Now, some .22 magnum blowback designs do use a ring or similar cut into the chamber to delay blowback, the case swells into it and adds friction so the opening of the bolt is delayed. But normally you want a smooth chamber, not a rough one.
Crowcreek
I'm aware of the HK operating principles, thanx.
At what point does GAS flow backward past the case in that fluted chamber? Would that be after the pressure drops in the barrel, and the brass has released it's grip on the fluted chamber walls?
Thanks for the comment.
[Edited some possible confusion out of the last line. The part above it is fact. Pressure should (and does) press the case to the chamber -- which seals against gas leakage. ]
KernelKrink
The fluting in the chamber extends past the case mouth. At the moment of firing the gas flows from the bore back through the flutes and keeps the case from sticking to the chamber walls. It also impacts the shoulder, adding some force rearward. At least that's what HK says, I would think they would know how their system works.

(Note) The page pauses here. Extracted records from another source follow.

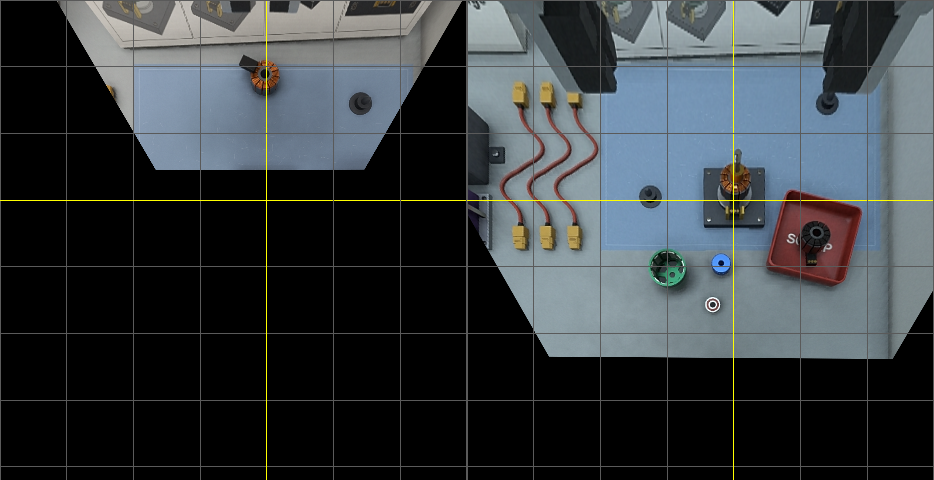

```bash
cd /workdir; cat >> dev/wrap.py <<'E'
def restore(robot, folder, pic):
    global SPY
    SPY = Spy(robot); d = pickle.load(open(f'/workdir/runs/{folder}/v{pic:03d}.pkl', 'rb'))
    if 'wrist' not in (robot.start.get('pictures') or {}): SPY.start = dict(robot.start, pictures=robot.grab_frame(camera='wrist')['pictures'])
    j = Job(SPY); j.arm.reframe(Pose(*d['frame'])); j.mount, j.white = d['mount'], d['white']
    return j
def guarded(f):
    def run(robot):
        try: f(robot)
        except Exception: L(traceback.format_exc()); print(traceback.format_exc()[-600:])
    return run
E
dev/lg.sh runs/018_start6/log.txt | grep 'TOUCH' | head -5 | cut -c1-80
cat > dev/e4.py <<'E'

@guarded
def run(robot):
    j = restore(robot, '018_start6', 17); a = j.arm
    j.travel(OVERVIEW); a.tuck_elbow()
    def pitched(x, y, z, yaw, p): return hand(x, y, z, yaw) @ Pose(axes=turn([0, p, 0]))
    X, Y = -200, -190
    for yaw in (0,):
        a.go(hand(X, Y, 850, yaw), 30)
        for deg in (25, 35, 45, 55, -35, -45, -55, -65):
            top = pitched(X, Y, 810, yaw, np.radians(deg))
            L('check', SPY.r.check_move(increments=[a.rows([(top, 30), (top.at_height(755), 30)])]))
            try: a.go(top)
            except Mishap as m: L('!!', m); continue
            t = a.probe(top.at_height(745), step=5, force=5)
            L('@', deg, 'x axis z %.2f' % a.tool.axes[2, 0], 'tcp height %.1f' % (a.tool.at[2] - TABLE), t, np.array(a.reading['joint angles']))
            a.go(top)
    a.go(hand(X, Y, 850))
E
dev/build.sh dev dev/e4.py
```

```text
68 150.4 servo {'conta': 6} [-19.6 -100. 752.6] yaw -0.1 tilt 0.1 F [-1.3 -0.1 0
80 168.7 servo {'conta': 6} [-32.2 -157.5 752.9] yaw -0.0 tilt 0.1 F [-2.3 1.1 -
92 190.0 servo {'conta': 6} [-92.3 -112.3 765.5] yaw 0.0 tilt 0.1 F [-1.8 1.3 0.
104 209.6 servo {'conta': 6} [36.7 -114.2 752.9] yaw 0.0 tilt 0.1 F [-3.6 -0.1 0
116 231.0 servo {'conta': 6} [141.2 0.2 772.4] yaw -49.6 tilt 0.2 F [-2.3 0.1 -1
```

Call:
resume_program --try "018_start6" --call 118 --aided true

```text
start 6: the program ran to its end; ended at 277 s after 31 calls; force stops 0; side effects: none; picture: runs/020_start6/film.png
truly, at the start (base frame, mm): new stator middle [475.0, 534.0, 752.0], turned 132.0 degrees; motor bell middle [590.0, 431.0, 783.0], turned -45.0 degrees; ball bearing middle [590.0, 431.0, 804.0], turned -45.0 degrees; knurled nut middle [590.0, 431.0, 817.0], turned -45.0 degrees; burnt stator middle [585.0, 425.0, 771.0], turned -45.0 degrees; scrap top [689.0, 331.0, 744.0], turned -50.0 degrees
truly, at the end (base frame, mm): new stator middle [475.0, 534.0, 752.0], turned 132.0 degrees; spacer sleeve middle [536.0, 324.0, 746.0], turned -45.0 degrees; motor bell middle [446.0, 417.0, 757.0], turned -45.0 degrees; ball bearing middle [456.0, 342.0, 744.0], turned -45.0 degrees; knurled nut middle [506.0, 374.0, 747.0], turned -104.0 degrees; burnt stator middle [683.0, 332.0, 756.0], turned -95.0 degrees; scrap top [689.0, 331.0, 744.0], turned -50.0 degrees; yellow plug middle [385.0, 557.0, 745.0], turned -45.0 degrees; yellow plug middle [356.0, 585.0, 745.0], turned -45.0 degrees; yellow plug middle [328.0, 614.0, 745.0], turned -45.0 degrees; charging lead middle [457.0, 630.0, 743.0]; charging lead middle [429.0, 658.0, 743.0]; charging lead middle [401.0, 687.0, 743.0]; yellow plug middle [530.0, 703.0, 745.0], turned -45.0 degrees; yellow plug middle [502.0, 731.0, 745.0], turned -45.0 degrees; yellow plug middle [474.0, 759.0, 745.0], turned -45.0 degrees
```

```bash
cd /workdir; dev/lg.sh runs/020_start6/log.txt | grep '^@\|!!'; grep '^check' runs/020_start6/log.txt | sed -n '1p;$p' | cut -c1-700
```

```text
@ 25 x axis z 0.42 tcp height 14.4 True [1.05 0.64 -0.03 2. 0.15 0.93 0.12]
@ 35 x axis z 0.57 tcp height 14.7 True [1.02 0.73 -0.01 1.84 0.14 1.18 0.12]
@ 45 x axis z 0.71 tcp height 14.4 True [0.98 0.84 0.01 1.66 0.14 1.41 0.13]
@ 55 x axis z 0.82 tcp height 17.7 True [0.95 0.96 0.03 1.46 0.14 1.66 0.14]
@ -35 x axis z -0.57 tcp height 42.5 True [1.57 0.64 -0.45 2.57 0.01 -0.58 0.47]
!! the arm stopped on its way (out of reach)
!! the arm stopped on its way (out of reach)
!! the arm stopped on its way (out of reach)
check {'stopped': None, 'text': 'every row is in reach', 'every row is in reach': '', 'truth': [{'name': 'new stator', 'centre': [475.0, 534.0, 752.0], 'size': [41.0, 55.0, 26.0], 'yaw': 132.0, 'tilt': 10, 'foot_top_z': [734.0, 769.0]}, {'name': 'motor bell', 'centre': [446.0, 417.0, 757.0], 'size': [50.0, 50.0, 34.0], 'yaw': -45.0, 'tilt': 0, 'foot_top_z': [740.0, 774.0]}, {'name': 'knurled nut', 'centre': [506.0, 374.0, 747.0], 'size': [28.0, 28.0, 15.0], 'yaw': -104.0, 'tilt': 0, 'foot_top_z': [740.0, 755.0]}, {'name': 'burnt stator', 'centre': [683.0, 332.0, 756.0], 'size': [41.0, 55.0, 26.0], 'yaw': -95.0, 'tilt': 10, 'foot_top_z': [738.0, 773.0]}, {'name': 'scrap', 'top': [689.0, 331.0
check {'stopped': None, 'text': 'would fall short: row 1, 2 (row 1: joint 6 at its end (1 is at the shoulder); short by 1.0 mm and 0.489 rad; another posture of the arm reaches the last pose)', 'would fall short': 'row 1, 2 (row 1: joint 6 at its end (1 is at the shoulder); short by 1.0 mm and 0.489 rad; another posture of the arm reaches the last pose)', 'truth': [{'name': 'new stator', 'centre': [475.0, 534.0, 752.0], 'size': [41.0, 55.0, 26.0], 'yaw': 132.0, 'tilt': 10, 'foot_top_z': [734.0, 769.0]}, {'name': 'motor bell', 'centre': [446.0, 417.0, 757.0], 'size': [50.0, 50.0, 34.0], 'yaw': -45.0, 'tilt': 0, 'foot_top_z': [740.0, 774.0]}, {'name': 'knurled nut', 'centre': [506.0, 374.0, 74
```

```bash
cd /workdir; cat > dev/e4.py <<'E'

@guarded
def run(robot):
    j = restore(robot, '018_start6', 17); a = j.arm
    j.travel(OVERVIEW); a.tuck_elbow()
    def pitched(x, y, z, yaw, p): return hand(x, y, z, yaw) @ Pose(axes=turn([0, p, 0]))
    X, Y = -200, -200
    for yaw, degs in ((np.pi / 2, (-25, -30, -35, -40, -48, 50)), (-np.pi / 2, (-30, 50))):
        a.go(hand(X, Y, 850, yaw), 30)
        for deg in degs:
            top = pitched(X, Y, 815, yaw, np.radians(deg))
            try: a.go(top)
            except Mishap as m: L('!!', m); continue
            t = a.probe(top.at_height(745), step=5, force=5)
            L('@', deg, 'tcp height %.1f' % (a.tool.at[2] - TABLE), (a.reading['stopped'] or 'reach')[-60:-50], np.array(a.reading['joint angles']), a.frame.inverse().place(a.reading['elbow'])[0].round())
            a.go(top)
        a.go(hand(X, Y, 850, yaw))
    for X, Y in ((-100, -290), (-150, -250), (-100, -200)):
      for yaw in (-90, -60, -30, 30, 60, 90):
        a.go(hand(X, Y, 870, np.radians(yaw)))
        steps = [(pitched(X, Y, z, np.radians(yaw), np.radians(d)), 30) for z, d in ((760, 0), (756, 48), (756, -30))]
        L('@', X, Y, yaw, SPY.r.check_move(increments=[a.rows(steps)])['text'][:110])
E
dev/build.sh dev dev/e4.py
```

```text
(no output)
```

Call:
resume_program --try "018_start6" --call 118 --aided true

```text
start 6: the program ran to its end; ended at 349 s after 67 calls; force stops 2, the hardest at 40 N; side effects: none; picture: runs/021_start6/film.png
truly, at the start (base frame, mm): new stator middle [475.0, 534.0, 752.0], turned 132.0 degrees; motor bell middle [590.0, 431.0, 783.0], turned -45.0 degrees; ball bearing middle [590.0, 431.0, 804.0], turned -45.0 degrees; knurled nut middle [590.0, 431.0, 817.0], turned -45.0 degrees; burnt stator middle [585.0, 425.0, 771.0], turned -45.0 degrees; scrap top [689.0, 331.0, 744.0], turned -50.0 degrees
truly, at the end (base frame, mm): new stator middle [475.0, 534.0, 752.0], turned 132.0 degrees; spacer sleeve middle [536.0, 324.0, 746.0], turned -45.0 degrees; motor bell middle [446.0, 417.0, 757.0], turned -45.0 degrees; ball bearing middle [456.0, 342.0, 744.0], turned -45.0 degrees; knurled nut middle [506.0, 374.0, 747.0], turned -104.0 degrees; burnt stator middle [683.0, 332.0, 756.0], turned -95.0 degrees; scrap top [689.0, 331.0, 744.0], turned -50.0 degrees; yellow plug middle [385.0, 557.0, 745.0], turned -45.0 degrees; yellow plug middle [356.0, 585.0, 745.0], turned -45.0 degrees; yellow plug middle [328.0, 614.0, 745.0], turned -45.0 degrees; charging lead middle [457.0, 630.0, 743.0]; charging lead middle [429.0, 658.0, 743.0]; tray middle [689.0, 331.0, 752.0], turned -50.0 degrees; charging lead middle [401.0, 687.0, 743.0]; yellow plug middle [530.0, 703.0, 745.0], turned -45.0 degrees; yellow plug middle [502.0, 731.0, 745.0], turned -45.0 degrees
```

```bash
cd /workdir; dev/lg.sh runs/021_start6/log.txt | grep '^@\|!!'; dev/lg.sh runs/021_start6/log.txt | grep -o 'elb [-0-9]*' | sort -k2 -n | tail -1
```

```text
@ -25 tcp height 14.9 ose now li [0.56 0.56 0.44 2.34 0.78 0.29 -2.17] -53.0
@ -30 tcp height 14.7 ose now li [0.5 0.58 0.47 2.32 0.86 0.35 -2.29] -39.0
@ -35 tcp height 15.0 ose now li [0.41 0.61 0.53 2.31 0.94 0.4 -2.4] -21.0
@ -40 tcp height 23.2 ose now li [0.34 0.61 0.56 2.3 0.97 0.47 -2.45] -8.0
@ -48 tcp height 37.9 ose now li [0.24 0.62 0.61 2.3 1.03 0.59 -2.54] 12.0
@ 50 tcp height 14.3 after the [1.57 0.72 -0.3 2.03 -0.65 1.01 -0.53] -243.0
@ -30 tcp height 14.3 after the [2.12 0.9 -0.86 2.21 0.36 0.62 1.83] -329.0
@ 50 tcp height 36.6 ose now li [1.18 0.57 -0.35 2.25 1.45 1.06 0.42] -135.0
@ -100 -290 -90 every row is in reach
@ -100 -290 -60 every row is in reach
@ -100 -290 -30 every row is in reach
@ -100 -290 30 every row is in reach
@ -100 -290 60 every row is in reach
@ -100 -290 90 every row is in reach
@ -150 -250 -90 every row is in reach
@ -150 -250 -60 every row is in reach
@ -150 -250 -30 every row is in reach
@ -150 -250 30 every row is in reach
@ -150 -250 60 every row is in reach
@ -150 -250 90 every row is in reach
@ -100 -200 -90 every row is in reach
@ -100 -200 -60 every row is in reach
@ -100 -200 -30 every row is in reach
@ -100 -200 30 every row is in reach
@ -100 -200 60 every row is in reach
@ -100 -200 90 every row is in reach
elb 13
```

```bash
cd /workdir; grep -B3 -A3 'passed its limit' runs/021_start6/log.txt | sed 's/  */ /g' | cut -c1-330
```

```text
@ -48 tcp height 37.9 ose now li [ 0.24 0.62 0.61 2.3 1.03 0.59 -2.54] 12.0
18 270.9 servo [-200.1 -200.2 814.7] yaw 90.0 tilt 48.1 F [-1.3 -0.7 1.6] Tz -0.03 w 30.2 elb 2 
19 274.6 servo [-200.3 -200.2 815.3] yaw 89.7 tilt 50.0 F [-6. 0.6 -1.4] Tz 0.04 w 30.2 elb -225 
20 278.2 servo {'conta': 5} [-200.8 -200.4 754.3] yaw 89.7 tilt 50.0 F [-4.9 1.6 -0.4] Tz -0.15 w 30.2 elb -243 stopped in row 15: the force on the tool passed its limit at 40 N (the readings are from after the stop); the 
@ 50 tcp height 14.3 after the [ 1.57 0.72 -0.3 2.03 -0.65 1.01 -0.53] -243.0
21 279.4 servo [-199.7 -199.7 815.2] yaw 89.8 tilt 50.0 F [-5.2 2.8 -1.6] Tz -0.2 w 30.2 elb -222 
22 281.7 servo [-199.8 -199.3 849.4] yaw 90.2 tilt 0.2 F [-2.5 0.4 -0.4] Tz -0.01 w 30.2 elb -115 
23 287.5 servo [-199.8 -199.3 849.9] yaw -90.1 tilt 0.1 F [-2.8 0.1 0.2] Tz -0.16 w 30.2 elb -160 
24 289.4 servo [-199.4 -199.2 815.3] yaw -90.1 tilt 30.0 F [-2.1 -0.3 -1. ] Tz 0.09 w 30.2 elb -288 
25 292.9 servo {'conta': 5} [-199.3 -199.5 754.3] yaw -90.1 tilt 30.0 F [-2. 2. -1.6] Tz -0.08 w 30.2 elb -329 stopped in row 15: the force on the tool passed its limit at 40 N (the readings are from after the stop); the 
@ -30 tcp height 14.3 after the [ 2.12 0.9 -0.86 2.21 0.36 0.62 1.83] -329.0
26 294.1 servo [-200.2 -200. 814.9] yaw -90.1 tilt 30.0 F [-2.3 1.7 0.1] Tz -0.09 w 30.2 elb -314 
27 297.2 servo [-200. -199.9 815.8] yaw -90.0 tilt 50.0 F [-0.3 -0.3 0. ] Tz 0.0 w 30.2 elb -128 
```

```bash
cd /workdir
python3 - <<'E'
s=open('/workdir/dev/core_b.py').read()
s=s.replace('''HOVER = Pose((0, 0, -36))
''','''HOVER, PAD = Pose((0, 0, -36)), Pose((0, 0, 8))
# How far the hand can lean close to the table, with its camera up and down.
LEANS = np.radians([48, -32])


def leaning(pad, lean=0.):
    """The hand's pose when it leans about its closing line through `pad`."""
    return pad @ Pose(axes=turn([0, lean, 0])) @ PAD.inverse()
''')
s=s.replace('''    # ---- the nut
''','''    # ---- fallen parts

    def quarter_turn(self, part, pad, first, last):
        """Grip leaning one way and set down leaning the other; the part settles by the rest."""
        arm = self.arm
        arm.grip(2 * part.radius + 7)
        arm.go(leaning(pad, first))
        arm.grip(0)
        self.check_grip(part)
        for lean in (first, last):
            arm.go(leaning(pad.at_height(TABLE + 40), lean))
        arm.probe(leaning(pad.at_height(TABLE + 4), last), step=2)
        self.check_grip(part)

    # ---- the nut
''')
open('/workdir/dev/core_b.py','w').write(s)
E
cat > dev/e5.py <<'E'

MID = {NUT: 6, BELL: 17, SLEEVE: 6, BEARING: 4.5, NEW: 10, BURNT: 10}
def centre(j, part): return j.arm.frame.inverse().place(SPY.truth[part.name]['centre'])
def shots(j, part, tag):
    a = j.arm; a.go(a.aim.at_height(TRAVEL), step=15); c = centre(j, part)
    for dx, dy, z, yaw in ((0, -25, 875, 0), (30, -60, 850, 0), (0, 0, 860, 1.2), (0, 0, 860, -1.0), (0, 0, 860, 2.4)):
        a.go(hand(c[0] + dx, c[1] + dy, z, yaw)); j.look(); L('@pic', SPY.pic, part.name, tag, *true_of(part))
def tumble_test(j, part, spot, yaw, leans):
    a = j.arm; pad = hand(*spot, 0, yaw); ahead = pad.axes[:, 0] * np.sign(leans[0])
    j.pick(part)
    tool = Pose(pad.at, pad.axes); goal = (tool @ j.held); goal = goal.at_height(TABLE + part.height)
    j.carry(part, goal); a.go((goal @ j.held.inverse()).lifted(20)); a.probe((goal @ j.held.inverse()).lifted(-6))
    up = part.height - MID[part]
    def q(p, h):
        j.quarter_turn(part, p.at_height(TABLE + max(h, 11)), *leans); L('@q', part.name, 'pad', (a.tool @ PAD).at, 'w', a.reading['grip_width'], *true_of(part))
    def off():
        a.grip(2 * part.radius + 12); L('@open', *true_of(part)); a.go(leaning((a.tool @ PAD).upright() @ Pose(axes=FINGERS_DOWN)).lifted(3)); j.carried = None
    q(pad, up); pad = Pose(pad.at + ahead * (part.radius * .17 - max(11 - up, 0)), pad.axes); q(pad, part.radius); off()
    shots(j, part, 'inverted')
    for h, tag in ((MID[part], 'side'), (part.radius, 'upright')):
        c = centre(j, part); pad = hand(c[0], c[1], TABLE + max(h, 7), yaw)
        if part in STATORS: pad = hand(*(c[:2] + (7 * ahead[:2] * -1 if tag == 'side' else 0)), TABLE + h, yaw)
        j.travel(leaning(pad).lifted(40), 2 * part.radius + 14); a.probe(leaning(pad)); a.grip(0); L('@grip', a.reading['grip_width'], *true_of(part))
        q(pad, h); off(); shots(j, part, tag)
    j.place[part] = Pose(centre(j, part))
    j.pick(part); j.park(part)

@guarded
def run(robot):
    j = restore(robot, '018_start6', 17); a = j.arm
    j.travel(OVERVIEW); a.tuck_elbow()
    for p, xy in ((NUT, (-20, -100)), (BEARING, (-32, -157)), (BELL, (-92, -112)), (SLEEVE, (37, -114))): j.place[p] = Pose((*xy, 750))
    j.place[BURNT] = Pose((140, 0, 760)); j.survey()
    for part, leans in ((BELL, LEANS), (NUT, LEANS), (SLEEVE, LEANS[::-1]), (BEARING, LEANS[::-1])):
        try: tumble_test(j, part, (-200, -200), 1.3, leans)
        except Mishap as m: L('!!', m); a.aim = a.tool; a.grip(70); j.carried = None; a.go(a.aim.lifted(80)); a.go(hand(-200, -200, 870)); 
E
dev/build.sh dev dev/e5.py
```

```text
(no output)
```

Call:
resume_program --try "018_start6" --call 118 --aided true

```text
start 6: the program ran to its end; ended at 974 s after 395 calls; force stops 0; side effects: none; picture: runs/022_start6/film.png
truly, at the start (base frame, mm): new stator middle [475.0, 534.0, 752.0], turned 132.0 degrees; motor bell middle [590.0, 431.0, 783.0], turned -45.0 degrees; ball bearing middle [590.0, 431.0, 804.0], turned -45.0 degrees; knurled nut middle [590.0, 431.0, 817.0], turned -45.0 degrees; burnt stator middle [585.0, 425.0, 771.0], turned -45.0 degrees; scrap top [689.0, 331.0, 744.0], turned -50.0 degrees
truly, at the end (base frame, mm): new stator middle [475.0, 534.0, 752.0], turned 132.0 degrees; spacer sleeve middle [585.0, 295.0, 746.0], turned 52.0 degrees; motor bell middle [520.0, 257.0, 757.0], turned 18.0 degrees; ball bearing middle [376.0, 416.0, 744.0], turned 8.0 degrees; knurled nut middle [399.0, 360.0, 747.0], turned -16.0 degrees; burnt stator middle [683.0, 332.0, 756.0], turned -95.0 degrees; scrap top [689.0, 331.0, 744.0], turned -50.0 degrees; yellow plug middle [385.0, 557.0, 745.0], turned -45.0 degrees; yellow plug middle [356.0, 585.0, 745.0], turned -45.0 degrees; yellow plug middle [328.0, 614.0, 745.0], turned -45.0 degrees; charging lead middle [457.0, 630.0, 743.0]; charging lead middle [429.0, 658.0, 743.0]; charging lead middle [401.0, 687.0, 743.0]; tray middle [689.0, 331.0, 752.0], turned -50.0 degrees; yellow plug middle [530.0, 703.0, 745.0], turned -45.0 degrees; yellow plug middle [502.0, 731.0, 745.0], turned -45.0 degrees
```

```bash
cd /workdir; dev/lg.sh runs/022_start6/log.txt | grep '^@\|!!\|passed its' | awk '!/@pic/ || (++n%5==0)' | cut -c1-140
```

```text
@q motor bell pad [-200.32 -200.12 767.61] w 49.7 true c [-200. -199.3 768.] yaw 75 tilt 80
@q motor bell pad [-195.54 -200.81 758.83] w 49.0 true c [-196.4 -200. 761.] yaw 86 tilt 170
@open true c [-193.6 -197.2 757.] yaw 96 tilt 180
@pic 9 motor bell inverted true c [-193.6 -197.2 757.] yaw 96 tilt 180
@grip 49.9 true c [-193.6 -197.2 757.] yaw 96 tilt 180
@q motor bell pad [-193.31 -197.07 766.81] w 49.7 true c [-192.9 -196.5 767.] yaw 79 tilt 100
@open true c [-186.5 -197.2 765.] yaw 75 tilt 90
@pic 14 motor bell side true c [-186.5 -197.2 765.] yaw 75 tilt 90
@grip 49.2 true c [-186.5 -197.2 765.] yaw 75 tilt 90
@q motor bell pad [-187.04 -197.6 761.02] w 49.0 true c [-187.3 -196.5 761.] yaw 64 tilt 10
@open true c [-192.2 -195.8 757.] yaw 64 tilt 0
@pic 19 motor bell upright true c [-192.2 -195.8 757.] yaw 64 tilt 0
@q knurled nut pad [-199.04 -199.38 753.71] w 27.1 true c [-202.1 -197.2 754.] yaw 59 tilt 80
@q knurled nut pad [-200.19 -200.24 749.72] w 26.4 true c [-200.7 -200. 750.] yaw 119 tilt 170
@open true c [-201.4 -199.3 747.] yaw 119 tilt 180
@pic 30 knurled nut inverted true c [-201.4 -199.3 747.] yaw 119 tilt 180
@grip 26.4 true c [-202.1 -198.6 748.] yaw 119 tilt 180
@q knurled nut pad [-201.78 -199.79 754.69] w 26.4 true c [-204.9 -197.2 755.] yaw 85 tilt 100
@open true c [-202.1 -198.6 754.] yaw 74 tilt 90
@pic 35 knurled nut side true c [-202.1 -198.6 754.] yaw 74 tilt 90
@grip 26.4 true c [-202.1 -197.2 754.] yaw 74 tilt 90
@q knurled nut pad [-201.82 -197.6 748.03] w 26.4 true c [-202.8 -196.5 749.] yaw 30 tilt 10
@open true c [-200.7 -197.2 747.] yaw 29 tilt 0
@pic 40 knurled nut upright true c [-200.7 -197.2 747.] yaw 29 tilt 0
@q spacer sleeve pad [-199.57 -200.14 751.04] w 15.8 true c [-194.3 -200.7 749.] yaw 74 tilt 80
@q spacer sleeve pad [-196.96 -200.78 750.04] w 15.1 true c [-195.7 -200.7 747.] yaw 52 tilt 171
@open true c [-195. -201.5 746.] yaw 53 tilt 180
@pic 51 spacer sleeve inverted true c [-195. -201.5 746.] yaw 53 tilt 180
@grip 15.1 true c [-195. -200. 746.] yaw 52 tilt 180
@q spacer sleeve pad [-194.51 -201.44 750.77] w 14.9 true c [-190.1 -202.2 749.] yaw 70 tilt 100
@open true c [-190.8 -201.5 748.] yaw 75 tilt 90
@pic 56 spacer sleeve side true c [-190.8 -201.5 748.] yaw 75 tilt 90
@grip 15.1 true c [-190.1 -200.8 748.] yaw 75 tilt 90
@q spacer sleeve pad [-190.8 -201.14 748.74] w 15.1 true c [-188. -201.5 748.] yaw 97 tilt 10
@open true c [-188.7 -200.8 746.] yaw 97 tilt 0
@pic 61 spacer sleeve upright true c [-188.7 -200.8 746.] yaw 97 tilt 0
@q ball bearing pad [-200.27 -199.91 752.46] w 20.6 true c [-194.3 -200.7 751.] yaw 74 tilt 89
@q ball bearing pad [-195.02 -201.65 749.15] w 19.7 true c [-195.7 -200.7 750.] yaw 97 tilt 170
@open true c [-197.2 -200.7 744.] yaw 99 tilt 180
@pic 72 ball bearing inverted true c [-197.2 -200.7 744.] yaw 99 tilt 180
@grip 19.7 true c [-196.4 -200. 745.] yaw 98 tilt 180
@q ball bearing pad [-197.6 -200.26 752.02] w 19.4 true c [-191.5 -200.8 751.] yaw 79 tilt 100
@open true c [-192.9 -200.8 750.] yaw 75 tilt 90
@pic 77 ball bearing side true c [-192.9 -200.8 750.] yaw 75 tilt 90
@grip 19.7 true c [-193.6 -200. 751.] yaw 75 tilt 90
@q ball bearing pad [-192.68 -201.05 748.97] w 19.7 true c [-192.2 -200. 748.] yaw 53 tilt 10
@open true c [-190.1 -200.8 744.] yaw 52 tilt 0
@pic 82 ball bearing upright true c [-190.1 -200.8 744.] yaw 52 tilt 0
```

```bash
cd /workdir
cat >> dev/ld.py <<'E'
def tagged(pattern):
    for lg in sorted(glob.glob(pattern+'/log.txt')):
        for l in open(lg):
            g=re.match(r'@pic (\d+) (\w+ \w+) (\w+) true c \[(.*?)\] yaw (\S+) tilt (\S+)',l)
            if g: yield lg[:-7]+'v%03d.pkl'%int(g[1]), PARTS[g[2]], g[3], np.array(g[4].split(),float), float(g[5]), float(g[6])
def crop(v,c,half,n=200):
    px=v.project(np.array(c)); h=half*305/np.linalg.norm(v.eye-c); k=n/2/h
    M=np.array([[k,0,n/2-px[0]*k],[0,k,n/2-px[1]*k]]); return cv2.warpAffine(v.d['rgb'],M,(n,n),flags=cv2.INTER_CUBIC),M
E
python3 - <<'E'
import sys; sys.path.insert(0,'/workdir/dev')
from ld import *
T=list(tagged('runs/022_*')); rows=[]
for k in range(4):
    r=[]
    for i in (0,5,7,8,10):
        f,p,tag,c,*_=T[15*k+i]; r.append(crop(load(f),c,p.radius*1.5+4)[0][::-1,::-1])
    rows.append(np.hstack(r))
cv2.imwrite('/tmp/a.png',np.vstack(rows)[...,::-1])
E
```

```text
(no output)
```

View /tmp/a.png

http://www.hkpro.com/index.php?option=com_content&view=article&id=133:technical-engineering-detail-of-the-g3&catid=4:special-topics&Itemid=5
"The gas force (Max. 1.570 kg/460 lbs.) resulting from the burning powder acts upon both the bullet F4 and, within the cartridge case through the cartridge case base, the bolt head face. In addition to this momentum, almost simultaneously a second impact, F5, is created which acts between the shoulder of the chamber andthe shoulder of the cartridge case because of the fluting in the chamber. "
"Cartridge case obturation, the greatest uncertainty factor in every automatic weapon, is reduced so much by the introduction and further development of the fluted chamber and has become uniform for all types of cartridge cases, including lacquered steel cases, that operation is reliable in every situation, even under the most adverse firing conditions."
Crowcreek
I stand corrected. Again, thanks for your comments.
I am shocked that HK leeches gas back past the case neck to help with extraction. Look at the soot in the photo.
When the HK 91's were introduced into the US, the fluting was said to slow the unlocking of the action; Now I know they have other 'corrective' properties.
HK style 'chamber fluting' in the neck and shoulder area might solve the broken case problem in this thread. There's a revolting, but hilarious thought.
At any rate; Altering the chamber of any firearm without a damn good reason is a recipe for disaster. Polishing a chrome chamber is silly, and hammering on a loaded, out-of-battery rifle is formal application for a Darwin award.
Bubbajj
I must live a charmed life. I've owned a dozen or so SKSs over the years and I've never had one burp. This must make them an eqaully ungodly nightmare when you come upon one that has something strange whacked on it.